On Nov. 21, the University of Maine Advanced Structures and Composites Center (UMaine ASCC, Orono, Maine, U.S.) unveiled BioHome3D, a 3D-printed house made entirely with bio-based materials. BioHome3D was developed with funding from the U.S. Department of Energy’s (DOE) Hub and Spoke
program between UMaine and Oak Ridge National Laboratory (ORNL, Knoxville, Tenn., U.S.). Partners included MaineHousing (Augusta) and the Maine Technology Institute (MTI, Brunswick). 

The 600-square-foot prototype features 3D-printed floors, walls and a roof comprised of wood fibers and bioresins. The house is fully recyclable and highly insulated with 100% wood insulation and customizable R-values. Construction waste was nearly eliminated due to the precision of the
printing process. More importantly, the technology used is designed to address labor shortages and supply chain issues that are driving high costs and constricting the supply of affordable housing — this includes less time for on-site building and printing using abundant, renewable, locally sourced wood fiber feedstock.

“Our state is facing the perfect storm of a housing crisis and labor shortage, but the University of Maine is stepping up once again to show that we can address these serious challenges with trademark Maine ingenuity,” Gov. Janet Mills says. 

The U.S. and Maine, in particular, are experiencing a crisis-level shortage of affordable housing. The National Low Income Housing Coalition reports that nationally, there is a need for more than seven million affordable housing units. In Maine alone, the deficit is 20,000 housing units and growing each year, according to the Maine Affordable Housing Coalition. Nearly 60% of
low-income renters in Maine spend more than half of their income on housing. This untenable situation is exacerbated by the twin challenges of a labor shortage and supply chain-driven material price increases.

Using the advanced manufacturing processes and materials developed at UMaine, future low-income homes can be customized to meet a homeowner’s space, energy efficiency and aesthetic preferences. Importantly, as the manufacturing technology and materials production are scaled up, homebuyers can expect faster delivery schedules.

“We are finding solutions here at ASCC to the pressing problems that our world faces and that Maine faces, through research on transformative offshore wind technology, next-generation solutions for transportation infrastructure, advanced forest products and large-scale 3D printing and of course, affordable housing,” UMaine President Joan Ferrini-Mundy says. “The work that goes on in this lab exemplifies the work of a land grant institution — an institution that was started in order to help to solve the problems of, and further the economic advancement of, the state of Maine in partnership with the people of Maine.”

The prototype is currently sited on a foundation outside ASCC, equipped with sensors for thermal, environmental and structural monitoring to test how BioHome3D performs through a Maine winter. Researchers expect to use the data collected to improve future designs.
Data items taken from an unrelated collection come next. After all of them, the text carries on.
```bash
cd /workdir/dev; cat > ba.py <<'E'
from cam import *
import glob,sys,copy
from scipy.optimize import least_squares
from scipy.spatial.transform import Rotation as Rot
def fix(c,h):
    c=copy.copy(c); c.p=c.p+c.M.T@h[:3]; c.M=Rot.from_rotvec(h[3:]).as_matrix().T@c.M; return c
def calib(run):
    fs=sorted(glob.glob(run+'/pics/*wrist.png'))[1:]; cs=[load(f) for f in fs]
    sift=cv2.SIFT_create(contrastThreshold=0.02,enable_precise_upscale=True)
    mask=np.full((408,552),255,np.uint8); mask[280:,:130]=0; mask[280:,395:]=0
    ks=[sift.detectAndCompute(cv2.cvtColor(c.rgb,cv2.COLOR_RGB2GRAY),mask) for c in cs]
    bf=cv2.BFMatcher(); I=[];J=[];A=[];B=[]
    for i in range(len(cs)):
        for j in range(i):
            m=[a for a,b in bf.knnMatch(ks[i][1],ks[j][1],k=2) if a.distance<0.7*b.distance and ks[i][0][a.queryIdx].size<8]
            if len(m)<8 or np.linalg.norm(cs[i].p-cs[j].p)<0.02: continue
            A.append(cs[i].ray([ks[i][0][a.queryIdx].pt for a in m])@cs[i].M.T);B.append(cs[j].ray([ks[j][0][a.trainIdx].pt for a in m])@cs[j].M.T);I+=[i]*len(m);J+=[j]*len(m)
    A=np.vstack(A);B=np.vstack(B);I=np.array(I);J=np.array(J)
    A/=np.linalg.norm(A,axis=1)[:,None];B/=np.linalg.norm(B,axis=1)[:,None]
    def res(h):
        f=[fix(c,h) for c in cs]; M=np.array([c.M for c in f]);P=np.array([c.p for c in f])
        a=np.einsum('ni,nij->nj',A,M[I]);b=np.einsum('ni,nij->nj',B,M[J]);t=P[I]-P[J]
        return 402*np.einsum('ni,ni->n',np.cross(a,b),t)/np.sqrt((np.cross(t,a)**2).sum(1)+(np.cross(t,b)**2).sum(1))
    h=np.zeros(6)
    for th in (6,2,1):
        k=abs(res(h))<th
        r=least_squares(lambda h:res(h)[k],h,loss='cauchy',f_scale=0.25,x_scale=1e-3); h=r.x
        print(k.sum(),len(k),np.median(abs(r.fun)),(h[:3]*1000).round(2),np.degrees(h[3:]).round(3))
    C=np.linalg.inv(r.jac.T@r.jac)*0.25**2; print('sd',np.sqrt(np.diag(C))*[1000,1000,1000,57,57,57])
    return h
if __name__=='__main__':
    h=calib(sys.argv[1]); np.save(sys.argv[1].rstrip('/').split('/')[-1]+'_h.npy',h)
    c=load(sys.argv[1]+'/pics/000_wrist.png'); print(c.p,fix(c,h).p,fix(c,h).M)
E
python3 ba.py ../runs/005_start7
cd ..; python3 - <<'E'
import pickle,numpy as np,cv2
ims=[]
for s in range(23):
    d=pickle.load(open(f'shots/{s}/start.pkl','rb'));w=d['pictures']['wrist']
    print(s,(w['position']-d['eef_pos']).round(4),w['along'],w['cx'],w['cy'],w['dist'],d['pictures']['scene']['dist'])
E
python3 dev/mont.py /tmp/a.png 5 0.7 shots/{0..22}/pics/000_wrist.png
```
BioHome3D was printed in four modules, then moved to the site and assembled in half a day. Electricity was running within two hours with only one electrician needed on site.

“Many technologies are being developed to 3D print homes, but unlike BioHome3D, most are printed using concrete. However, only the concrete walls are printed on top of a conventionally cast concrete foundation. Traditional wood framing or wood trusses are used to complete the
roof,” Dr. Habib Dagher, ASCC executive director, explains. “Unlike the existing technologies, the entire BioHome3D was printed, including the floors, walls and roof. The biomaterials used are 100% recyclable, so our great-grandchildren can fully recycle BioHome3D.”

The ribbon cutting ceremony held on Nov. 21.

According to the United Nations Environment Programme, buildings account for nearly 40% of global carbon emissions. Sustainably grown wood fiber is a renewable resource that captures carbon during the tree growth cycle. BioHome3D may be thought of as a carbon storage and sequestration unit during its lifetime and after it is recycled.

This project is the product of strong partnerships in and beyond the UMaine community. The DOE-funded Hub and Spoke Program between UMaine and ORNL is leading the research and development (R&D) of sustainable, cost-effective bio-based 3D printing feedstock alternatives, such as the material used for BioHome3D. The Hub and Spoke program is a direct result of a request initiated in 2016 by Sens. Collins and Angus King for a U.S. Department of Commerce Economic Development Assessment team to help Maine bolster the forest economy and create jobs and opportunity in rural regions of the state following the closure of several large paper mills. The
Maine Technology Institute supported the design of the prototype, and MaineHousing was a key partner in developing and reviewing the specifications for the home in alignment with low-income housing standards.

“This program shows the power of scientific collaboration to address critical national needs,” Xin Sun, associate laboratory director for energy science and
technology with ORNL, says. “Uniting the capabilities and facilities of ORNL with UMaine’s expertise and drive for innovation, we have together achieved a significant milestone in the development of sustainable materials and manufacturing technologies, and decarbonizing the buildings sector.”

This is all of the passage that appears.